The idea is pretty simple.

  1. Back up your GoodNotes to your Google Drive. This allows you to dynamically access PDFs.

  2. Create your Obsidian vault, and set up a simpel file system. I use something quite simple. Just basic folders classifying where everything is, and square-bracket Obsidian links where needed instead of forcing it. The one thing you need to do is create a "sync" folder, where your notes can live.

  3. Now, you need to get it on your PC. I used rclone for this. It is pretty self-explanatory.

yay -S rclone
rclone config

And just go through the wizard to link your Google Drive and mount it into your filesystem. You need to be careful where you mount this. Mount it anywhere BUT your Obsidian vault. The reason is that if this crashes, it is annoying and can cause a mess in your vault's workspace.json.
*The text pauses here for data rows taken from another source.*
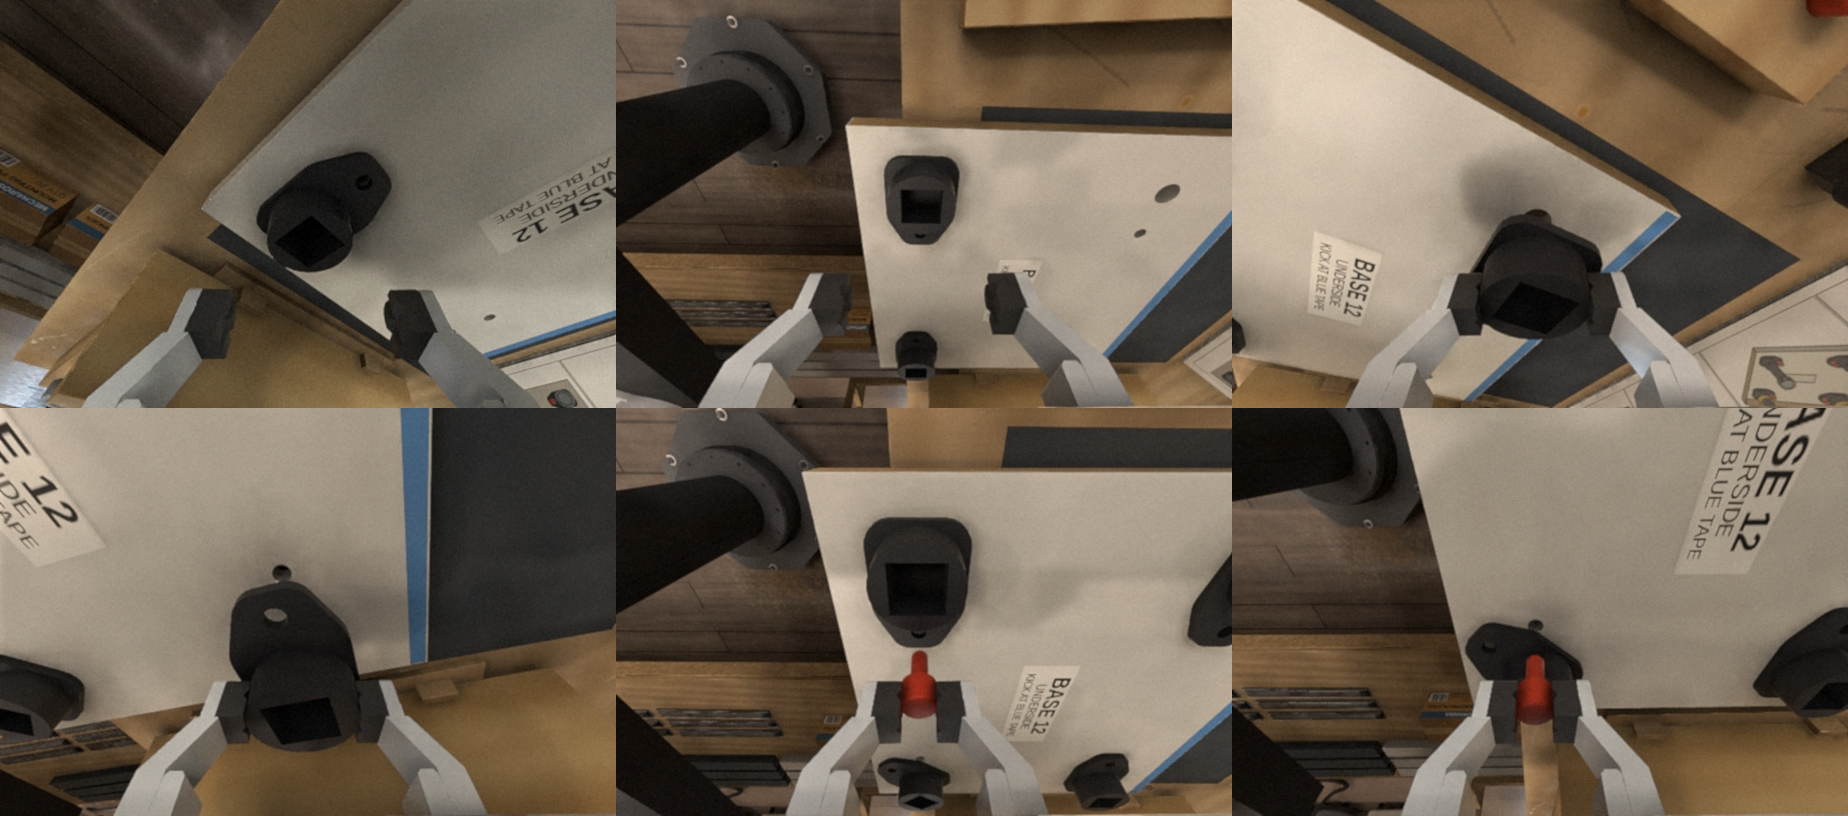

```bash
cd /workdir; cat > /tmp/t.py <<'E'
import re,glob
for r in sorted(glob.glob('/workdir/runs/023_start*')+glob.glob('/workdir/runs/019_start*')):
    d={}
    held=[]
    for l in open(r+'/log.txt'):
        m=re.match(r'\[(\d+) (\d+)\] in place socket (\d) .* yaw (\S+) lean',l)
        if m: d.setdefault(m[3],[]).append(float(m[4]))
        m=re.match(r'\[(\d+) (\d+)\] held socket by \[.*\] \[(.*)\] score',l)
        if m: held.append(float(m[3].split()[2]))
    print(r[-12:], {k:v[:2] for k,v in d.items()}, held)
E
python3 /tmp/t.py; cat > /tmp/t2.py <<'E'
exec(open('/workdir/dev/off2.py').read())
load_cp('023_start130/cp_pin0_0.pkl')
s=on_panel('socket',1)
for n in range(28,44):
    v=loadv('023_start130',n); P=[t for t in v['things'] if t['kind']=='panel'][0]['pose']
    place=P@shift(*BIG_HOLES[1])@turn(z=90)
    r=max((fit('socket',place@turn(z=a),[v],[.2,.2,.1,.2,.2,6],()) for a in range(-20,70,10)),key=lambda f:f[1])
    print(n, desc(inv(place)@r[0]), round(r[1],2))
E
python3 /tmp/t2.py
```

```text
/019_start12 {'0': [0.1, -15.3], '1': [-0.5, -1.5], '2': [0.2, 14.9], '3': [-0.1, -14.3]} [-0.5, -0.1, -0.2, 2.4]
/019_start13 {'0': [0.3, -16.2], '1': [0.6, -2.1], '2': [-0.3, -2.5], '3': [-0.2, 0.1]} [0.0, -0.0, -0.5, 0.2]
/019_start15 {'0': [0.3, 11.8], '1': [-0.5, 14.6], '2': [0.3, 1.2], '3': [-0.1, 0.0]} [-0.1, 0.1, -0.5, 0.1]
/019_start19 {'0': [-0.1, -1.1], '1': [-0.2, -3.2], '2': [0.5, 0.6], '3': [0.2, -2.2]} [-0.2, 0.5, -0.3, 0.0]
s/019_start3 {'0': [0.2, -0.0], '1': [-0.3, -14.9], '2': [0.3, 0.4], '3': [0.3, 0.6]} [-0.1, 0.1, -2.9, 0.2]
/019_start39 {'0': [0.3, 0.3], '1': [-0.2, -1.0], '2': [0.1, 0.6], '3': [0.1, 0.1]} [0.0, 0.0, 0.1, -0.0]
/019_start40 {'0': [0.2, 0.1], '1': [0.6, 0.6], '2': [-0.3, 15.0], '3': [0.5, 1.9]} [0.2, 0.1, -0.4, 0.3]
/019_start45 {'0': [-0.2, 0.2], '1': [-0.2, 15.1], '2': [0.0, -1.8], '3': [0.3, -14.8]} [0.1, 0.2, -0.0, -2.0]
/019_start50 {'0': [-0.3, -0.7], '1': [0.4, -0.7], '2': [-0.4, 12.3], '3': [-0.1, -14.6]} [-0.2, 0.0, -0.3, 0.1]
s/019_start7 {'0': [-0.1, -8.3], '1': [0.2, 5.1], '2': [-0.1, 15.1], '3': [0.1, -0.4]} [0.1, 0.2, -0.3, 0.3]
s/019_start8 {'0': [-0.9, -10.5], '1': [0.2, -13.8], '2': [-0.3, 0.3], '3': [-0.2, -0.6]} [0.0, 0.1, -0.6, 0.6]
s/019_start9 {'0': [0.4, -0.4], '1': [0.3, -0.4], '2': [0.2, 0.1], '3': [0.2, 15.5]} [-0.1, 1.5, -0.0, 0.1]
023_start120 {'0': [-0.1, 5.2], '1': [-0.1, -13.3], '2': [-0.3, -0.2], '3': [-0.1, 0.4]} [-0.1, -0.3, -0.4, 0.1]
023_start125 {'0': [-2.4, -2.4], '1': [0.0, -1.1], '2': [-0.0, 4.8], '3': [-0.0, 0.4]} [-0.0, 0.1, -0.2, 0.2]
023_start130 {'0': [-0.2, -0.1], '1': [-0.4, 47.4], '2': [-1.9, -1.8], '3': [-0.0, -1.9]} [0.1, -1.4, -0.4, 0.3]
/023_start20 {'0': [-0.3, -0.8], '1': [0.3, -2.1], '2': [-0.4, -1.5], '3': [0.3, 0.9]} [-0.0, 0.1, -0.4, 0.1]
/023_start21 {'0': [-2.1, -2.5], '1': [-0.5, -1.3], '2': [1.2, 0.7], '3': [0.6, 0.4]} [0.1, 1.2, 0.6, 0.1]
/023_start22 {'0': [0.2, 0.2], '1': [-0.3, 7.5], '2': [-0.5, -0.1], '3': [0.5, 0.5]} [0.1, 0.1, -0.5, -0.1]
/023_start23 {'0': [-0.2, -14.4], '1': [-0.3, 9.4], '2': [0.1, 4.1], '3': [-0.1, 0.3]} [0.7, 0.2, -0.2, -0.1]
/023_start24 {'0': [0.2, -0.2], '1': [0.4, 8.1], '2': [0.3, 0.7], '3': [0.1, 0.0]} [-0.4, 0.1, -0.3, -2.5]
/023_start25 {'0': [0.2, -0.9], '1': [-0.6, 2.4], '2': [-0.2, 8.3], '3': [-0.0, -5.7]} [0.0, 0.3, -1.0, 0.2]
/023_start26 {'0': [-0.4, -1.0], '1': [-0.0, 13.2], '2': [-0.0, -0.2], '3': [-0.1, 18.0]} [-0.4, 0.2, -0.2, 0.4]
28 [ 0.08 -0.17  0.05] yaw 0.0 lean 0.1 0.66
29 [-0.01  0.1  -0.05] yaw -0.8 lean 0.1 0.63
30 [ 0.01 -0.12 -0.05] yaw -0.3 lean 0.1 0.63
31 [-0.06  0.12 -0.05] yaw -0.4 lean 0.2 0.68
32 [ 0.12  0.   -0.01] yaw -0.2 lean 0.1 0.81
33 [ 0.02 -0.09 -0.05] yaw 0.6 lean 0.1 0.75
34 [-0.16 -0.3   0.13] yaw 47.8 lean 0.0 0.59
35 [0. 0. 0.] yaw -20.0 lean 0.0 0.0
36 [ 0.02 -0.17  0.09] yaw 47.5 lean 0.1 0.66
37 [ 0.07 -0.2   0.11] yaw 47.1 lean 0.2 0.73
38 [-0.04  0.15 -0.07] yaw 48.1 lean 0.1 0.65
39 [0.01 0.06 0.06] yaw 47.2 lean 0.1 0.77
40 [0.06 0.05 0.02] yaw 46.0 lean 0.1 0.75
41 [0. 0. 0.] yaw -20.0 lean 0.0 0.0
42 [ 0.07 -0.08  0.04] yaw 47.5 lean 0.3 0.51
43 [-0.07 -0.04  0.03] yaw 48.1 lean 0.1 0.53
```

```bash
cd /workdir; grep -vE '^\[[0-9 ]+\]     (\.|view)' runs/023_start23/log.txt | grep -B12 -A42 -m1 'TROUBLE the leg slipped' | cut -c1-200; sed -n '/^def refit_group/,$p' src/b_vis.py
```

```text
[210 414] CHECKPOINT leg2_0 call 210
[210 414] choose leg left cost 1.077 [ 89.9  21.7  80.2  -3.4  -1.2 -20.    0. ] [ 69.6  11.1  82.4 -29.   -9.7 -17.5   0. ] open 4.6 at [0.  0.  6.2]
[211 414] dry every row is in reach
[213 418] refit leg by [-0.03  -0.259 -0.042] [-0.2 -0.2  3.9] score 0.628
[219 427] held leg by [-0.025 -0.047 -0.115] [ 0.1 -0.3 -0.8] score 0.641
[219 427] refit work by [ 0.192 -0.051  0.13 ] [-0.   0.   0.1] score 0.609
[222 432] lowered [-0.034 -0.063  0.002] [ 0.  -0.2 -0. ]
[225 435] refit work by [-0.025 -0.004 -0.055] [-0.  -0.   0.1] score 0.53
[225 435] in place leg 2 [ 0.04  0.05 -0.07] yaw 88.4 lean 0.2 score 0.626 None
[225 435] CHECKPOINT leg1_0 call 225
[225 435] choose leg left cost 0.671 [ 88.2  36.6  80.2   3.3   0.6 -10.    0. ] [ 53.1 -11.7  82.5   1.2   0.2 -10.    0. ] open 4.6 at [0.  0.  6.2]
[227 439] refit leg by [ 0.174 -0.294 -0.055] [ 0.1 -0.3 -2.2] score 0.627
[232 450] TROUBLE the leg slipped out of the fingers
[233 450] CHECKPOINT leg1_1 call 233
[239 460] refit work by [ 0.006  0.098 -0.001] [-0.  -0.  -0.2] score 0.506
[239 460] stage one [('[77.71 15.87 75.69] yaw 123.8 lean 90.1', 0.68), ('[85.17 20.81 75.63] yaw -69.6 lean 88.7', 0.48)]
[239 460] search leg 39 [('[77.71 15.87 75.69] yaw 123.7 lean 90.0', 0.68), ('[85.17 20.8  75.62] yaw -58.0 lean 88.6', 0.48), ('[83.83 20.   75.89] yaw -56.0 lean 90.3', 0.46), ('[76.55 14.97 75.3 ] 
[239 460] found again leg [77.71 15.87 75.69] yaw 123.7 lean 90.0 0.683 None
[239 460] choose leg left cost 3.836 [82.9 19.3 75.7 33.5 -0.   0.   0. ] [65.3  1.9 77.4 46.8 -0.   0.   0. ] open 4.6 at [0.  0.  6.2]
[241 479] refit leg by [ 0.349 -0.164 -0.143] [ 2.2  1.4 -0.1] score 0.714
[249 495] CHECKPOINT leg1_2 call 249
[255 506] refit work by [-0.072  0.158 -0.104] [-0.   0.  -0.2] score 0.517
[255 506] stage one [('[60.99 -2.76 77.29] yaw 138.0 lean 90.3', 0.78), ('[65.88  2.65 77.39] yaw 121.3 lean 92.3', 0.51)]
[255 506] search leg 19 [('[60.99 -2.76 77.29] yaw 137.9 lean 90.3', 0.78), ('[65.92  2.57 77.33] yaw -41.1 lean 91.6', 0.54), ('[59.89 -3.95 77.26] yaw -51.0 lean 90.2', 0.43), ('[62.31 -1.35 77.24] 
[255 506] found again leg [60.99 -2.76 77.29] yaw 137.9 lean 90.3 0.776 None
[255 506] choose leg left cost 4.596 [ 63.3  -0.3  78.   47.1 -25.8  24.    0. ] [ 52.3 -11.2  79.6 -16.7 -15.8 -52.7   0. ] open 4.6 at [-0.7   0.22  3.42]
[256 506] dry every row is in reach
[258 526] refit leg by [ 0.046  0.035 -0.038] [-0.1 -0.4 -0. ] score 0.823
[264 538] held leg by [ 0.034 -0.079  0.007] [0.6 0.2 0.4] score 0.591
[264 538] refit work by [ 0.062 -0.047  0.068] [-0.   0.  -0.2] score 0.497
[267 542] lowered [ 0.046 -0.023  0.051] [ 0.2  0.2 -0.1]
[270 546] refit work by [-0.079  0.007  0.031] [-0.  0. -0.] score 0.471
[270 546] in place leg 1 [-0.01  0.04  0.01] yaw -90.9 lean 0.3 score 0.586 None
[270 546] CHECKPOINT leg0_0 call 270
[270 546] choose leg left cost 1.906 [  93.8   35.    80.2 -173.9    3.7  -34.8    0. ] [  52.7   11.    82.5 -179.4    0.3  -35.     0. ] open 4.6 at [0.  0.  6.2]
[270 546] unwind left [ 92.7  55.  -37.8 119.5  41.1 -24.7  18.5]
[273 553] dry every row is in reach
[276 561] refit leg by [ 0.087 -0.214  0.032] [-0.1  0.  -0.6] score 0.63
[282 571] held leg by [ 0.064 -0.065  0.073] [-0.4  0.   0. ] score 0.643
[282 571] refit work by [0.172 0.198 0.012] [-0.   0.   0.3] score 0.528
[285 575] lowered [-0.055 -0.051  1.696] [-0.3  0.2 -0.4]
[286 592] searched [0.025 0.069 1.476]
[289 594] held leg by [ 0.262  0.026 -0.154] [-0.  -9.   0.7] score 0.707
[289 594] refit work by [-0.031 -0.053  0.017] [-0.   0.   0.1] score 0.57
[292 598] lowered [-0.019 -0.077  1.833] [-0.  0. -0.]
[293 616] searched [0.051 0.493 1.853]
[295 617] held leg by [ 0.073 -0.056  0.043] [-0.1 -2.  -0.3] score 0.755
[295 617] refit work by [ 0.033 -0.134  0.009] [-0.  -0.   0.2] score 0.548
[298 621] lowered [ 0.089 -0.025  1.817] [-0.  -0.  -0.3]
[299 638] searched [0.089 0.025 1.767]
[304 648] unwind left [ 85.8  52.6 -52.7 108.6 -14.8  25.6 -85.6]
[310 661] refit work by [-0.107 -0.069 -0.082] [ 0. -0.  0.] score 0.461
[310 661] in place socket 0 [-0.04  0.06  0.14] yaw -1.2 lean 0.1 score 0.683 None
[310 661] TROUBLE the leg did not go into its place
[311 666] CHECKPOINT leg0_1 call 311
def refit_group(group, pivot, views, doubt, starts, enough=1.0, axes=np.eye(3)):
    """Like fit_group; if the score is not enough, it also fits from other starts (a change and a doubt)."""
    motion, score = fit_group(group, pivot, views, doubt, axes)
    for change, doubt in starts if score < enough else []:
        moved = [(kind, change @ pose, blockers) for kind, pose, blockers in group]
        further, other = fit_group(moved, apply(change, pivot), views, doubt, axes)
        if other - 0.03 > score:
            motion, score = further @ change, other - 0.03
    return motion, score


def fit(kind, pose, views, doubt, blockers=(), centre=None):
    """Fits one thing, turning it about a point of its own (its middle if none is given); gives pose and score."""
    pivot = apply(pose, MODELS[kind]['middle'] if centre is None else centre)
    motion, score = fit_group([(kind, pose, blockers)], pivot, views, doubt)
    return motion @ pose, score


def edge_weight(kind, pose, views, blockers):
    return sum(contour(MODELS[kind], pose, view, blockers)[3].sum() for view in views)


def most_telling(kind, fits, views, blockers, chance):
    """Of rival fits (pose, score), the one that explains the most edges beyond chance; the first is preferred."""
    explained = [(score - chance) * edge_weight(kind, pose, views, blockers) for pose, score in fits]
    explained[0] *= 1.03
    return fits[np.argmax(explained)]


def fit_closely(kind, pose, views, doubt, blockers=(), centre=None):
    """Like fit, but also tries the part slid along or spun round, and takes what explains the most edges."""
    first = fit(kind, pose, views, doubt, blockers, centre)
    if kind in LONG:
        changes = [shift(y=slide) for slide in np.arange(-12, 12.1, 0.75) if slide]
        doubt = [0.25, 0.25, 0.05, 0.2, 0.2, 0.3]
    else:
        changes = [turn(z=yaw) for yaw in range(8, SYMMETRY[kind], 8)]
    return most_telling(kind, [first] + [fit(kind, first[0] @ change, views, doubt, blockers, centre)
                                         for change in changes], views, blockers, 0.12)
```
  1. The benefit of rclone is that you can easily create a systemd service to automate it checking if your notes have updated. You can use this snippet below. Change mnt/gdrive to your mount location.
[Unit]
Description=rclone Google Drive mount
After=network-online.target
Wants=network-online.target

[Service]
Type=notify
ExecStartPre=/bin/mkdir -p %h/mnt/gdrive
ExecStart=rclone mount gdrive: %h/mnt/gdrive \
    --vfs-cache-mode writes \
    --vfs-cache-max-size 512M \
    --dir-cache-time 30s \
    --poll-interval 15s \
    --log-level INFO \
    --log-file %h/.local/share/rclone/gdrive-mount.log
ExecStop=/bin/fusermount -u %h/mnt/gdrive
Restart=on-failure
RestartSec=10s

[Install]
WantedBy=default.target
  1. The above gives you ALL of your Google Drive data. Luckily, we can filter it. Goodnotes maintains its internal file structure in its backup, and puts everything into a GoodNotes folder. So, you can just import that! The below service just automates that, instead of having to do this manually, it just directly gets where to put what, and saves you a ton of time.
[Unit]
Description=Sync GoodNotes PDFs from Google Drive
Requires=rclone-gdrive.service
After=rclone-gdrive.service

[Service]
Type=oneshot
# Adjust the source path to match where GoodNotes saves on your Drive
ExecStart=rclone copy gdrive:GoodNotes %h/Documents/GoodNotes \
    --include "*.pdf" \
    --update \
    --log-level INFO \
    --log-file %h/.local/share/rclone/goodnotes-sync.log
  1. Finally, the issue with this is that the sync will work, but not reguarly. So, we need a timer to run it intermittently, so you aren't stuct till you go and run the service manually using systemctl. That is fixed with the timer below:
[Unit]
Description=Run GoodNotes sync every 15 minutes
Requires=rclone-gdrive.service

[Timer]
OnBootSec=2min
OnUnitActiveSec=15min
Unit=goodnotes-sync.service

[Install]
WantedBy=timers.target

I use 15 minutes for sync, but you can also use a lesser time if you'd like. I just don't think GoodNotes syncs super fast, and you are quite limited by that.

And you're done! Remember to put all the services and timer in ~/.config/systemd/user/ to make sure the OS picks up on it.

# Reload systemd to pick up the new unit files
systemctl --user daemon-reload

# Enable and start the mount (persists across reboots)
systemctl --user enable --now rclone-gdrive.service

# Enable the timer
systemctl --user enable --now goodnotes-sync.timer

# Make sure lingering is on so user services run without a login session
loginctl enable-linger $USER

The files should start syncing immediately. However, it is worth it to restart to make sure that the systemctl enable is working properly.

I hope this helps you set up a small notes system like mine, and I wish you all a good summer!